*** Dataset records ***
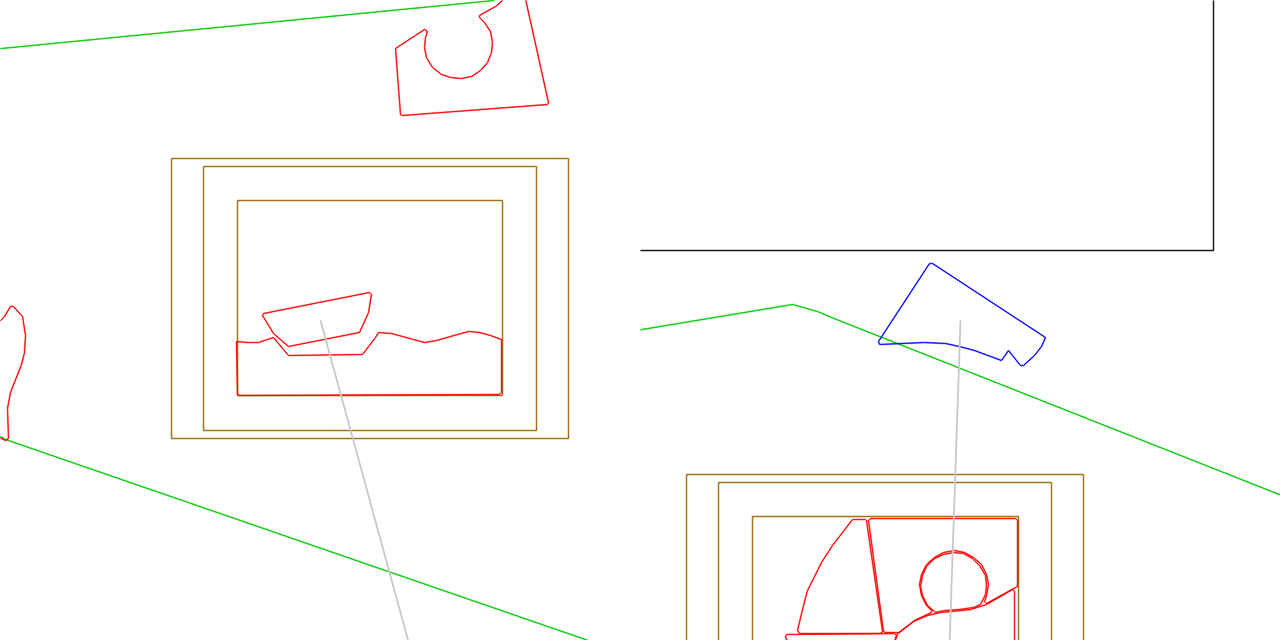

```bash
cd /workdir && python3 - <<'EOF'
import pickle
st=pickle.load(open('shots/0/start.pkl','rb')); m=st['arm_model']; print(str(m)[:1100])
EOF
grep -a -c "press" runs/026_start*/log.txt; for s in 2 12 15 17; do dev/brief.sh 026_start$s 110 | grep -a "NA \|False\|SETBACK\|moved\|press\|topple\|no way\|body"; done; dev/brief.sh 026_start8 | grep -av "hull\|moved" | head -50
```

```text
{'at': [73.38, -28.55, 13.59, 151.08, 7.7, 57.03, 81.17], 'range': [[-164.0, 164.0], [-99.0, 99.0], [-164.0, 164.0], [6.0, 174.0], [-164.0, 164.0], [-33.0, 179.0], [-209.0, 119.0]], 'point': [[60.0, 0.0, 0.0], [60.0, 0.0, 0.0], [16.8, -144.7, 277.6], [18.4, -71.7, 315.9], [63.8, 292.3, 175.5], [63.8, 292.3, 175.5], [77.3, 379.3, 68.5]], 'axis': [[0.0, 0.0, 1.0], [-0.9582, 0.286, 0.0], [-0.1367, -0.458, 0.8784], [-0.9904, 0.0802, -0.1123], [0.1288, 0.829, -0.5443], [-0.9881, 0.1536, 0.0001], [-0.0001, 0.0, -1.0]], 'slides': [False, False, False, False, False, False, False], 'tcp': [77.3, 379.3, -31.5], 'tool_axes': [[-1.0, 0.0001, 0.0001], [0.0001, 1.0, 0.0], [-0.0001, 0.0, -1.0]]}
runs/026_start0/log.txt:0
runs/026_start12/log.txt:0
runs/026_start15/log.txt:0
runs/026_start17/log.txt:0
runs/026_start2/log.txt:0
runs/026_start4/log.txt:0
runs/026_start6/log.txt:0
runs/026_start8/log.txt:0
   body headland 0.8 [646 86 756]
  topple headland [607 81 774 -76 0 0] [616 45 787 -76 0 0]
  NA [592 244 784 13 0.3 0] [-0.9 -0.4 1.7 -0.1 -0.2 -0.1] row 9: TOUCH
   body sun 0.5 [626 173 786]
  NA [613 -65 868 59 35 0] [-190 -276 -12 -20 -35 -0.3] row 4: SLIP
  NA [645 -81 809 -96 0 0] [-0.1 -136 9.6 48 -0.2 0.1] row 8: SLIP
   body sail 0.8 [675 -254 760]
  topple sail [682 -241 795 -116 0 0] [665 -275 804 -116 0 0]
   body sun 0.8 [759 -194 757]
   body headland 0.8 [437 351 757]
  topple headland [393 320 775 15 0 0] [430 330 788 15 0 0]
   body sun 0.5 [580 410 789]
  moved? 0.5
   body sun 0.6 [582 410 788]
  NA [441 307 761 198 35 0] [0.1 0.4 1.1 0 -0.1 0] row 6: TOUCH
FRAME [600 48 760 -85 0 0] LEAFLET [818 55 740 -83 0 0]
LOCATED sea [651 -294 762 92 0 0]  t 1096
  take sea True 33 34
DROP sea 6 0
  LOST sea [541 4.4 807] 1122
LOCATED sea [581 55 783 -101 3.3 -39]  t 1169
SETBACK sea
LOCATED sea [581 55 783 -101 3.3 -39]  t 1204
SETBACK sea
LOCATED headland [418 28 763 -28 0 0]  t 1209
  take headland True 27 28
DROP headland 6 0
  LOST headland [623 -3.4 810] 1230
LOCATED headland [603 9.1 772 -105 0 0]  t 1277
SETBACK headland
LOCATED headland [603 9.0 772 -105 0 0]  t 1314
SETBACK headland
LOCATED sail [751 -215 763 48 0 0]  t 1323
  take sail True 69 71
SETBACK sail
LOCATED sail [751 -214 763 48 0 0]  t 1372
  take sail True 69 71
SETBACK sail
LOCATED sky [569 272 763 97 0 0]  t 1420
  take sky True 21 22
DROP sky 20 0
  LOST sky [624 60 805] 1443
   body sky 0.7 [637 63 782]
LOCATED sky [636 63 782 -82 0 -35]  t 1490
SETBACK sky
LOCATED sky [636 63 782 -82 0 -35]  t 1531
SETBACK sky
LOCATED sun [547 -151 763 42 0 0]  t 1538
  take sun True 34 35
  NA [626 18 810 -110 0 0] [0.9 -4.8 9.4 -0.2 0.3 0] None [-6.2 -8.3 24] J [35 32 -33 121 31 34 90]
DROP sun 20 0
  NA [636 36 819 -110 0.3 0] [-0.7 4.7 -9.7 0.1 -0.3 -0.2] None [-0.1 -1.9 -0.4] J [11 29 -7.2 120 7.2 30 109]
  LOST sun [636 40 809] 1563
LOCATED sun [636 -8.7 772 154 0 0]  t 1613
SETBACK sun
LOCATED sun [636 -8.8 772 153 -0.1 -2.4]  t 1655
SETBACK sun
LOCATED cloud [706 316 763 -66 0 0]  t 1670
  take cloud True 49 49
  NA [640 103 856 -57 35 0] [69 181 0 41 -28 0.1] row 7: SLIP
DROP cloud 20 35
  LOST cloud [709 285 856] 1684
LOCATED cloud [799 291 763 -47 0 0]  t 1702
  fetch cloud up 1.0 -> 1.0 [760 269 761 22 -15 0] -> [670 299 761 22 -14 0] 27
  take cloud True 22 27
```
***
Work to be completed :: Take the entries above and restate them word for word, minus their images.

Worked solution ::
```bash
cd /workdir && python3 - <<'EOF'
import pickle
st=pickle.load(open('shots/0/start.pkl','rb')); m=st['arm_model']; print(str(m)[:1100])
EOF
grep -a -c "press" runs/026_start*/log.txt; for s in 2 12 15 17; do dev/brief.sh 026_start$s 110 | grep -a "NA \|False\|SETBACK\|moved\|press\|topple\|no way\|body"; done; dev/brief.sh 026_start8 | grep -av "hull\|moved" | head -50
```

```text
{'at': [73.38, -28.55, 13.59, 151.08, 7.7, 57.03, 81.17], 'range': [[-164.0, 164.0], [-99.0, 99.0], [-164.0, 164.0], [6.0, 174.0], [-164.0, 164.0], [-33.0, 179.0], [-209.0, 119.0]], 'point': [[60.0, 0.0, 0.0], [60.0, 0.0, 0.0], [16.8, -144.7, 277.6], [18.4, -71.7, 315.9], [63.8, 292.3, 175.5], [63.8, 292.3, 175.5], [77.3, 379.3, 68.5]], 'axis': [[0.0, 0.0, 1.0], [-0.9582, 0.286, 0.0], [-0.1367, -0.458, 0.8784], [-0.9904, 0.0802, -0.1123], [0.1288, 0.829, -0.5443], [-0.9881, 0.1536, 0.0001], [-0.0001, 0.0, -1.0]], 'slides': [False, False, False, False, False, False, False], 'tcp': [77.3, 379.3, -31.5], 'tool_axes': [[-1.0, 0.0001, 0.0001], [0.0001, 1.0, 0.0], [-0.0001, 0.0, -1.0]]}
runs/026_start0/log.txt:0
runs/026_start12/log.txt:0
runs/026_start15/log.txt:0
runs/026_start17/log.txt:0
runs/026_start2/log.txt:0
runs/026_start4/log.txt:0
runs/026_start6/log.txt:0
runs/026_start8/log.txt:0
   body headland 0.8 [646 86 756]
  topple headland [607 81 774 -76 0 0] [616 45 787 -76 0 0]
  NA [592 244 784 13 0.3 0] [-0.9 -0.4 1.7 -0.1 -0.2 -0.1] row 9: TOUCH
   body sun 0.5 [626 173 786]
  NA [613 -65 868 59 35 0] [-190 -276 -12 -20 -35 -0.3] row 4: SLIP
  NA [645 -81 809 -96 0 0] [-0.1 -136 9.6 48 -0.2 0.1] row 8: SLIP
   body sail 0.8 [675 -254 760]
  topple sail [682 -241 795 -116 0 0] [665 -275 804 -116 0 0]
   body sun 0.8 [759 -194 757]
   body headland 0.8 [437 351 757]
  topple headland [393 320 775 15 0 0] [430 330 788 15 0 0]
   body sun 0.5 [580 410 789]
  moved? 0.5
   body sun 0.6 [582 410 788]
  NA [441 307 761 198 35 0] [0.1 0.4 1.1 0 -0.1 0] row 6: TOUCH
FRAME [600 48 760 -85 0 0] LEAFLET [818 55 740 -83 0 0]
LOCATED sea [651 -294 762 92 0 0]  t 1096
  take sea True 33 34
DROP sea 6 0
  LOST sea [541 4.4 807] 1122
LOCATED sea [581 55 783 -101 3.3 -39]  t 1169
SETBACK sea
LOCATED sea [581 55 783 -101 3.3 -39]  t 1204
SETBACK sea
LOCATED headland [418 28 763 -28 0 0]  t 1209
  take headland True 27 28
DROP headland 6 0
  LOST headland [623 -3.4 810] 1230
LOCATED headland [603 9.1 772 -105 0 0]  t 1277
SETBACK headland
LOCATED headland [603 9.0 772 -105 0 0]  t 1314
SETBACK headland
LOCATED sail [751 -215 763 48 0 0]  t 1323
  take sail True 69 71
SETBACK sail
LOCATED sail [751 -214 763 48 0 0]  t 1372
  take sail True 69 71
SETBACK sail
LOCATED sky [569 272 763 97 0 0]  t 1420
  take sky True 21 22
DROP sky 20 0
  LOST sky [624 60 805] 1443
   body sky 0.7 [637 63 782]
LOCATED sky [636 63 782 -82 0 -35]  t 1490
SETBACK sky
LOCATED sky [636 63 782 -82 0 -35]  t 1531
SETBACK sky
LOCATED sun [547 -151 763 42 0 0]  t 1538
  take sun True 34 35
  NA [626 18 810 -110 0 0] [0.9 -4.8 9.4 -0.2 0.3 0] None [-6.2 -8.3 24] J [35 32 -33 121 31 34 90]
DROP sun 20 0
  NA [636 36 819 -110 0.3 0] [-0.7 4.7 -9.7 0.1 -0.3 -0.2] None [-0.1 -1.9 -0.4] J [11 29 -7.2 120 7.2 30 109]
  LOST sun [636 40 809] 1563
LOCATED sun [636 -8.7 772 154 0 0]  t 1613
SETBACK sun
LOCATED sun [636 -8.8 772 153 -0.1 -2.4]  t 1655
SETBACK sun
LOCATED cloud [706 316 763 -66 0 0]  t 1670
  take cloud True 49 49
  NA [640 103 856 -57 35 0] [69 181 0 41 -28 0.1] row 7: SLIP
DROP cloud 20 35
  LOST cloud [709 285 856] 1684
LOCATED cloud [799 291 763 -47 0 0]  t 1702
  fetch cloud up 1.0 -> 1.0 [760 269 761 22 -15 0] -> [670 299 761 22 -14 0] 27
  take cloud True 22 27
```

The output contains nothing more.